Creating illustration guidelines for Singapore's public facing products
Timeline

1 month

COLLABORATORS

Rachel Tan (Design systems)

CONSTRAINTS

Systemising different visual languages
Applicability across different use cases

MY ROLE

Re-looking at the illustration design system and spearheading updates/changes to workflows

To do this within a month, I initiated a design jam audit to understand the space and challenges as someone without context, and then created a set of guidelines based on the challenges. (i.e. what within the guidelines would b most helpful?)

CONTEXT

Open Government Products (OGP) designs and develops a lot of government products.

Open Government Products is an experimental government team in Singapore that builds tech for public good. Designers usually have design ownership over entire government products, and work in small, agile-like teams.

‘Build your own Singapore’ illustration system has grown to be used across various government products.

Illustrations has been used across various government products – custom modifications to illustrations itself and requests for more have been made. This has created more delightful experiences across a variety of products!

HIGHER LEVEL PROBLEM

Illustrations are often hastily added at the very end of design workflows

Whilst this is understandable, the quality/impact of illustrations may hinder the experience when not applied intentionally. This was revealed when I initiated an audit of the ways illustrations have been made across products.

I sent out a message to designers who've used the illustration design system in their products!

The first audit of how illustrations have been used across various OGP products.

Challenge

Illustrations used across screens and touchpoints for various products appear inconsistent

Opportunity

Creation of illustration guidelines/references, key touchpoints for products

Challenge

Creating custom illustrations and compositions are tough
for designers with no illustration background

Opportunity

Exploring scalable, modular illustrated composition + objects in common screen states - Succes, Error, Empty states etc.

I scoped and identified 3 main challengers from the design jam I hosted...

On a higher level, how might illustrations create a more trusted, delightful relationship between Government products in Singapore and members of the public?

... which led to an opportunity to explore guidelines and impact on a craft and systems level

design solution

An open source set of illustration guidelines designers can reference when creating custom illustrations or looking for inspiration

The current illustration design system is a mix of custom made illustrations, a dump of ideas and illustrations you can play with.

ITERATING THROUGH VISUAL DESIGNS/ILLUSTRATIONS

Starting with creating illustrations of my own!

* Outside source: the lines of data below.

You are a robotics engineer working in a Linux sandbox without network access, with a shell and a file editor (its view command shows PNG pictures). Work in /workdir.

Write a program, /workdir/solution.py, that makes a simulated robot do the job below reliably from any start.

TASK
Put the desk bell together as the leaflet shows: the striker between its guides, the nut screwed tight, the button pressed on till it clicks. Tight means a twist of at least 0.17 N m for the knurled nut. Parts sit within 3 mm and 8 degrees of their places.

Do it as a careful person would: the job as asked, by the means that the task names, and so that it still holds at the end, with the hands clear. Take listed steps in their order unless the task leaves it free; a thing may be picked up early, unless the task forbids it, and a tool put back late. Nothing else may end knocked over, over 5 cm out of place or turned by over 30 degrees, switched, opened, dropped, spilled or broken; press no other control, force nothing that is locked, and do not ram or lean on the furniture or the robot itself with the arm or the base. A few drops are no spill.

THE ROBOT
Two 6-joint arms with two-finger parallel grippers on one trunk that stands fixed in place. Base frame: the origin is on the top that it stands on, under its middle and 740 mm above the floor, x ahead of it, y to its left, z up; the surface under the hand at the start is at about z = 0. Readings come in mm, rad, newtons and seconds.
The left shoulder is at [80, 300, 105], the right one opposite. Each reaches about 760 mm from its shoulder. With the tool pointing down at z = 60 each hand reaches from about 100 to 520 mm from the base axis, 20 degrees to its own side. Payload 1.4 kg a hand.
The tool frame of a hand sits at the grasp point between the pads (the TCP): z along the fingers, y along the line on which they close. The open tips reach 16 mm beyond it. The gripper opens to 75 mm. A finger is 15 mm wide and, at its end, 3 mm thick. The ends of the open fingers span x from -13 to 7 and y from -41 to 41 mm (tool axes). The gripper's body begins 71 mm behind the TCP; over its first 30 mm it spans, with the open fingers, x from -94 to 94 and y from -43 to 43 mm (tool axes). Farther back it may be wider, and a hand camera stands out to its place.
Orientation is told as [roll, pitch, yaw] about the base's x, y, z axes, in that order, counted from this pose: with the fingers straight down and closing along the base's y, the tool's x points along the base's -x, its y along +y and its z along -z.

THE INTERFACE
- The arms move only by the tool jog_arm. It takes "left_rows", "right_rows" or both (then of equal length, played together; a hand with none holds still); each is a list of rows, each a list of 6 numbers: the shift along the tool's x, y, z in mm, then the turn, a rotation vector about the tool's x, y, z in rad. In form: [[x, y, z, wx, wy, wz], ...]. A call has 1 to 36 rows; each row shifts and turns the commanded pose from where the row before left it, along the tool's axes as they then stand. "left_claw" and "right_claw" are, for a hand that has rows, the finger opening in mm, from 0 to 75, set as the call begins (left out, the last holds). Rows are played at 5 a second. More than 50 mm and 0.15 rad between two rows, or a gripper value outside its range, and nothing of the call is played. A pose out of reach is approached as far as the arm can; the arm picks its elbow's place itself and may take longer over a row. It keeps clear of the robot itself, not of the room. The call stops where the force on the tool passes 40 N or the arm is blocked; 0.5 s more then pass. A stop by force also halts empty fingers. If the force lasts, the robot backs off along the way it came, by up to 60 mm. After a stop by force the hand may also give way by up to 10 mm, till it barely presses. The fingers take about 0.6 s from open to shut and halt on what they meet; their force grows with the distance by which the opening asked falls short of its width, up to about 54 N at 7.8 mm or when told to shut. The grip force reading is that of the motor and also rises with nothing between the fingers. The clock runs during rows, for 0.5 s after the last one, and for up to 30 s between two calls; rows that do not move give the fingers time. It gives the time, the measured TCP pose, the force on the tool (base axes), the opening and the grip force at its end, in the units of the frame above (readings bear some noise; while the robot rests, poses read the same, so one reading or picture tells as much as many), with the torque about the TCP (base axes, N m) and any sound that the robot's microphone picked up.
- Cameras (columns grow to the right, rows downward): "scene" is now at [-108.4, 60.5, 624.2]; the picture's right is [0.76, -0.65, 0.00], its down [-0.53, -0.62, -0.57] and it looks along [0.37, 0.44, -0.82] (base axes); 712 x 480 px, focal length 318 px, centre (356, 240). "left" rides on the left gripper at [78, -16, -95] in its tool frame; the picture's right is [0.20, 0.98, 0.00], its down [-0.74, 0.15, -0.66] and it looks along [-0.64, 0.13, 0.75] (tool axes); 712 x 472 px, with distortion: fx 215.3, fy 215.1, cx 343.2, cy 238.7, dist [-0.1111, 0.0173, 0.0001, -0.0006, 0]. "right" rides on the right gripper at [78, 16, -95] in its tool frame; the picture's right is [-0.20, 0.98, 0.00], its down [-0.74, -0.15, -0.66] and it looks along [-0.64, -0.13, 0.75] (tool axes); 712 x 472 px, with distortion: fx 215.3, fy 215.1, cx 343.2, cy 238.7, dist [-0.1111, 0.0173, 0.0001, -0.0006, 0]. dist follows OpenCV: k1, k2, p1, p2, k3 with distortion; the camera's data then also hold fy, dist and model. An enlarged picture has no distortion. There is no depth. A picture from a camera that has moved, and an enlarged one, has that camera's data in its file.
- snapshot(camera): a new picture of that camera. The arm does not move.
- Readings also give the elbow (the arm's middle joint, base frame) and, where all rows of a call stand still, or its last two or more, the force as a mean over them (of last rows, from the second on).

One of the illustrations I revamped was for Singapore’s Health Appointment System. I was intentional in thinking about color, visual density, scale of objects, and visual consistency. These also become guidelines and as a source of reference for building up the illustration guidelines.

CRAFTING GUIDELINES

Use of colored backgrounds, considering responsiveness and scalability

It's wasteful to have an illustration be adapted to multiple screen resolutions/dimensions - in this case, using a colored background could create awkward negative space around the focal point.


Using characters in illustrations and product touchpoints

Although characters can be cute and fun to use, designers should also be mindful of representation and not perpatuate stereotypes around gender, race, jobs.


Formality, Tone of visual styles

More internal, information focused products such as dashboards may not want to use such playful illustrations. Maybe the style could be adapted through stroke widths to make more formal visual styles for private or non-public facing products!

CONSIDERING UX STATES

Scalable illustrations across common states: Success, Error, Empty

Beyond the generic success, error, and empty illustrations, I explored what illustrations might look if imbued with a sense of playfulness. I drew inspiration from familiar elements of Singapore...

Understandably some of the explorations might be a bit too playful or informal for government facing products, but depending on the intention and tone, I believe such illustrations can alleviate the potential frustration that comes with these touchpoints.

thoughts, reflections

Learnings


Being intentional with illustrations in the context of products. Illustrations don't ALWAYS have to be boring!

This self-initiated challenge made me think about raising the bar of design quality, but also the potential of illustrations in products. Illustations don't just have to be a checkmark - it can serve its functional purpose of communicating information but also elements of emotion!

Systemising visual language that is scalable and not suffocating

I had a lot of fun and learnt a lot about being intentional with visual density/information, product branding, and even how illustrations can scale across multiple aspect ratios - an important consideration for products that are both on desktop and mobile.